Contracts Attack Sheet for the Florida Bar Exam

**Contracts Attack Sheet for the Florida Bar Exam**

Contracts law is a cornerstone of the Florida Bar Exam, and a strong understanding of the principles and rules is essential for success. This attack sheet provides a structured approach to analyzing contract issues likely to appear on the exam. It is designed to help you quickly recall the key concepts and steps for analyzing contract issues.

***I. Applicable Law***

– **Uniform Commercial Code (UCC):** For the sale of goods.
– **Common Law:** For services, real estate, and intangible assets.

***II. Formation of Contracts***

_A. Offer_

– **Definition:** A manifestation of willingness to enter into a bargain.
– **Requirements:** Definiteness, communication to the offeree, and intent to be bound.

_B. Acceptance_

– **Mirror Image Rule (Common Law):** Acceptance must match the offer exactly.
– **UCC 2-207 (“Battle of the Forms”):** Allows for acceptance with different or additional terms under certain circumstances.

_C. Consideration_

– **Definition:** A bargained-for exchange of promises or performance.
– **Adequacy:** Not generally required, except when consideration is so inadequate as to shock the conscience.

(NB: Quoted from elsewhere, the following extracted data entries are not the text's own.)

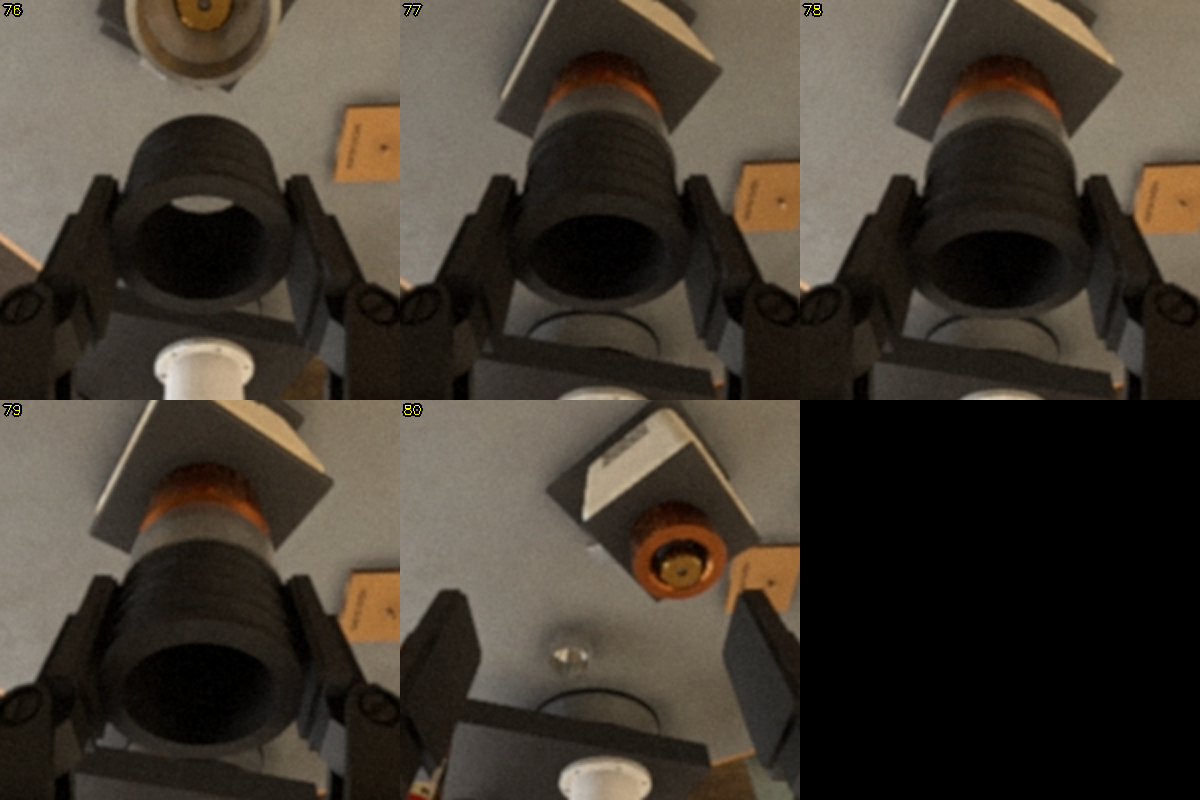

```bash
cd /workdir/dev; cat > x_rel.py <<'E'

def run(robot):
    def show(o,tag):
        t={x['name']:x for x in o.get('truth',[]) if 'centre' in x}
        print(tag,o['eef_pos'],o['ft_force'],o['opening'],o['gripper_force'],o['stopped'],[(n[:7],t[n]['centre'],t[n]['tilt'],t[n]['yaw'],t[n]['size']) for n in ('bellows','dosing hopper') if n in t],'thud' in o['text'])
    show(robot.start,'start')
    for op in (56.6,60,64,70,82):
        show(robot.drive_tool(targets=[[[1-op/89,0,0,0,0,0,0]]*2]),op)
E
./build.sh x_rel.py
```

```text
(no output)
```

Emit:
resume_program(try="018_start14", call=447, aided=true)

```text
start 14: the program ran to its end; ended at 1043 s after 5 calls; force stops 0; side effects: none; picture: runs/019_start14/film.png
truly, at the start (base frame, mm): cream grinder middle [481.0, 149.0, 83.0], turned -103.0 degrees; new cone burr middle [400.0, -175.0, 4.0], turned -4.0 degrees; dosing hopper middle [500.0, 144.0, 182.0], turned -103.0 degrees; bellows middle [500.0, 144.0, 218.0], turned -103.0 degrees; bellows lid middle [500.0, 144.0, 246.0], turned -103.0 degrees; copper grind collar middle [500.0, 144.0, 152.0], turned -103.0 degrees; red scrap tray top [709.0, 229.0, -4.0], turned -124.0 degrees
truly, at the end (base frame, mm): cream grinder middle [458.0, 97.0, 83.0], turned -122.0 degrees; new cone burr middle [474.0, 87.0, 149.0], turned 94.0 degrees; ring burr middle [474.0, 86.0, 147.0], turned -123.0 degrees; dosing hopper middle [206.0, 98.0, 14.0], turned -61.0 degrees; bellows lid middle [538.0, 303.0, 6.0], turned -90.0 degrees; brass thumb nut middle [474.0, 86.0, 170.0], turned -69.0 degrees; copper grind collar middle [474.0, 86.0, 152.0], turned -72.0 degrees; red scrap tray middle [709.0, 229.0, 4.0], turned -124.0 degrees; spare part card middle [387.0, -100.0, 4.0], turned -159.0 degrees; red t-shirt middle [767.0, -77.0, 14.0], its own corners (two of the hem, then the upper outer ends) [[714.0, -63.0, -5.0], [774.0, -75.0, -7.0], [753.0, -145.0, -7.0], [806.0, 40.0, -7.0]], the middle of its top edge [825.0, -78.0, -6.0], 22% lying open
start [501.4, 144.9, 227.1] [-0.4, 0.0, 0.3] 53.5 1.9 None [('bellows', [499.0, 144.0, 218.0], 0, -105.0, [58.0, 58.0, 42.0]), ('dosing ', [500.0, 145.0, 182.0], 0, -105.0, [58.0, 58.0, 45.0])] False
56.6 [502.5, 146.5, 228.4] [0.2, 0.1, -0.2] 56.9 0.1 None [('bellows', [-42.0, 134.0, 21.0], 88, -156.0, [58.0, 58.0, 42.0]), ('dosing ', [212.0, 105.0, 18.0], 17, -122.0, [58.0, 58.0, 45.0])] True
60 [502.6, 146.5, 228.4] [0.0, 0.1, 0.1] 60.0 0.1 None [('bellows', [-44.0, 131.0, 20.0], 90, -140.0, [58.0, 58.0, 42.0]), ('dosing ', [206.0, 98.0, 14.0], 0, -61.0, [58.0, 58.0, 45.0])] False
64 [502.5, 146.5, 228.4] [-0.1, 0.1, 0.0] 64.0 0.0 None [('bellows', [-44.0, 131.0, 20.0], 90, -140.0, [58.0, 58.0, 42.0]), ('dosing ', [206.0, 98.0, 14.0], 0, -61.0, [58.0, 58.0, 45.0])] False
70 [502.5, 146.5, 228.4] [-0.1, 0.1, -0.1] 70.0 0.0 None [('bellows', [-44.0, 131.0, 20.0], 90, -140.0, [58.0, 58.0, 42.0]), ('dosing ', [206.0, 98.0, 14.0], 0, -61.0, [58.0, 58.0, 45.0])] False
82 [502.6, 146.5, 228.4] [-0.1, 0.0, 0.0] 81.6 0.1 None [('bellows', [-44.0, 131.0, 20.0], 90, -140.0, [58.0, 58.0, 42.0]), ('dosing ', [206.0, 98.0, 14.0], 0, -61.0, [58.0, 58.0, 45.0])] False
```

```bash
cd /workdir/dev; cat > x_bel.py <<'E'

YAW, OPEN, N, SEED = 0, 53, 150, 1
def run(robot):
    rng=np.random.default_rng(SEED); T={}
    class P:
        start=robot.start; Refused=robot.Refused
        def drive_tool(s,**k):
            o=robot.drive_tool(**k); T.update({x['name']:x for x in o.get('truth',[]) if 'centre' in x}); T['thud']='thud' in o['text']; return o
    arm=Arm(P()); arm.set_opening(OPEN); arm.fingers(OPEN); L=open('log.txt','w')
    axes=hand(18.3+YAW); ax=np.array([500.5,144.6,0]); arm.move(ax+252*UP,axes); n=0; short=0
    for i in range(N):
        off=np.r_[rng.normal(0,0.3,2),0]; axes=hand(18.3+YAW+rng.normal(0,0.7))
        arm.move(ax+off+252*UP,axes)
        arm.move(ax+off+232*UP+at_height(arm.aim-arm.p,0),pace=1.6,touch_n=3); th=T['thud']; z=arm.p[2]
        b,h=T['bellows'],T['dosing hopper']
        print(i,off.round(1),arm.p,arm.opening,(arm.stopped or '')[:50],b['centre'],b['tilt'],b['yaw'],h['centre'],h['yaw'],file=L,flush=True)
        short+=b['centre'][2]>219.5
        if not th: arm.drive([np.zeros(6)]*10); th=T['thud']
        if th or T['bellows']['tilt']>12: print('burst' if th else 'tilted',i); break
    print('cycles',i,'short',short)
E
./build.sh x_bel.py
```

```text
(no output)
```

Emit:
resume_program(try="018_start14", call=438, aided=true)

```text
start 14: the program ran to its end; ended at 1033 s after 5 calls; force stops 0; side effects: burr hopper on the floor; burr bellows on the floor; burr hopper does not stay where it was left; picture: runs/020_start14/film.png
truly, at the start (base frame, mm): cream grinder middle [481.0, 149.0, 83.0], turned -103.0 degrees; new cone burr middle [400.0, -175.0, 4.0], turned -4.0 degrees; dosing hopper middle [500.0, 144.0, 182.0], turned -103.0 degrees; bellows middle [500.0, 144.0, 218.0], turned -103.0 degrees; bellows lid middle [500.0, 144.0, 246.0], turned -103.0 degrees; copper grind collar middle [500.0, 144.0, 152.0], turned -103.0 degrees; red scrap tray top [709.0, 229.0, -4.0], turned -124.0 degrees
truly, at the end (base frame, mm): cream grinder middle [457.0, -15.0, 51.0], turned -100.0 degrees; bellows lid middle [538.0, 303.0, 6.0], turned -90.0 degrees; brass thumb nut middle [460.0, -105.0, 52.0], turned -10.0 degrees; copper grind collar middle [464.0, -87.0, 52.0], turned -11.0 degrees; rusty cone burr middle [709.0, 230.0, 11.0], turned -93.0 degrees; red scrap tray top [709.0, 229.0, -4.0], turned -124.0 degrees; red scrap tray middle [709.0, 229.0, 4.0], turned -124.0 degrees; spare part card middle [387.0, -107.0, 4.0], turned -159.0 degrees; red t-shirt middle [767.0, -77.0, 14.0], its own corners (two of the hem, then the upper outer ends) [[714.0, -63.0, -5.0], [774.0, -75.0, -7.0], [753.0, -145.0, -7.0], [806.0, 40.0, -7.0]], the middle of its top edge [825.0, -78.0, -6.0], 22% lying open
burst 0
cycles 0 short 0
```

_D. Intent to be Bound (Meeting of the Minds)_

– **Objective Standard:** Would a reasonable person in the position of the parties conclude that there was an agreement?

_E. Defenses to Formation_

– **Incapacity:** Minors, mentally incapacitated, intoxicated persons.
– **Illegality:** The subject matter or consideration is illegal.
– **Fraud, Duress, Undue Influence, Misrepresentation:** These undermine genuine assent.

***III. Statute of Frauds (SOF)***

– **Requirement:** Certain contracts must be in writing and signed by the party to be charged.
– **MY LEGS:** Marriage, contracts that cannot be performed within one Year, Land contracts, Executor contracts (to pay estate debts from personal funds), Goods ($500 or more under UCC), Suretyship.
– **Exceptions:** Partial performance, promissory estoppel, admissions, custom-made goods.

***IV. Terms of the Contract***

_A. Express Terms_

– **Parol Evidence Rule:** When a written contract is intended to be a final expression, evidence of prior or contemporaneous agreements that contradict, modify, or vary contractual terms is inadmissible.

_B. Implied Terms_

– **Implied-in-Fact:** Terms implied from the conduct of the parties.
– **Implied-in-Law (Quasi-Contract):** Not true contracts; imposed to avoid unjust enrichment.

_C. Warranties in Sale of Goods (UCC)_

– **Express Warranties:** Affirmation of fact, description, sample or model.
– **Implied Warranty of Merchantability:** Goods fit for the ordinary purposes for which they are used.
– **Implied Warranty of Fitness for a Particular Purpose:** When the seller knows the buyer’s special purpose.

***V. Performance and Breach***

_A. Conditions Precedent, Concurrent, and Subsequent_

– **Definition:** Events that must occur before a party has a duty to perform.

_B. Excuse of Performance_

– **Impossibility/Impracticability:** Unforeseen and cannot be overcome by reasonable efforts.
– **Frustration of Purpose:** A party’s principal purpose is substantially frustrated by an event whose non-occurrence was a basic assumption of the contract.
– **Anticipatory Repudiation:** An unequivocal indication that the party will not perform when performance is due.

_C. Discharge by Agreement_

– **Mutual Rescission, Novation, Accord and Satisfaction**

_D. Breach_

– **Material Breach:** Discharges the non-breaching party’s duty to perform and entitles them to damages.
– **Minor Breach:** Does not discharge duty to perform but may entitle to damages.

_E. Remedies for Breach_

– **Expectation Damages:** Put the non-breaching party in the position they would have been in if the contract had been performed.
– **Reliance Damages:** Reimburse for loss caused by reliance on the contract.
– **Restitution:** Prevent unjust enrichment of the breaching party.
– **Specific Performance:** Court order requiring performance, generally in unique goods or real estate transactions.

***VI. Third-Party Rights***

_A. Assignment of Rights_

– **Requirements:** Intention to transfer rights, effective immediately.
– **Limitations:** Prohibited by contract, substantial change in duties, or future rights.

_B. Delegation of Duties_

– **General Rule:** Contractual duties can be delegated unless delegation would change the obligee’s expectancy under the contract.

_C. Third-Party Beneficiary_

– **Intended Beneficiary:** Has rights and can enforce the contract.
– **Incidental Beneficiary:** No rights; cannot enforce the contract.

Remember, this attack sheet is a guideline and not an exhaustive list of contract law principles. It is important to not only memorize the black letter law but also to practice applying it through multiple-choice questions and essay practice. This way, you can master the art of IRAC (Issue, Rule, Analysis, Conclusion) and maximize your points on the Florida Bar Exam.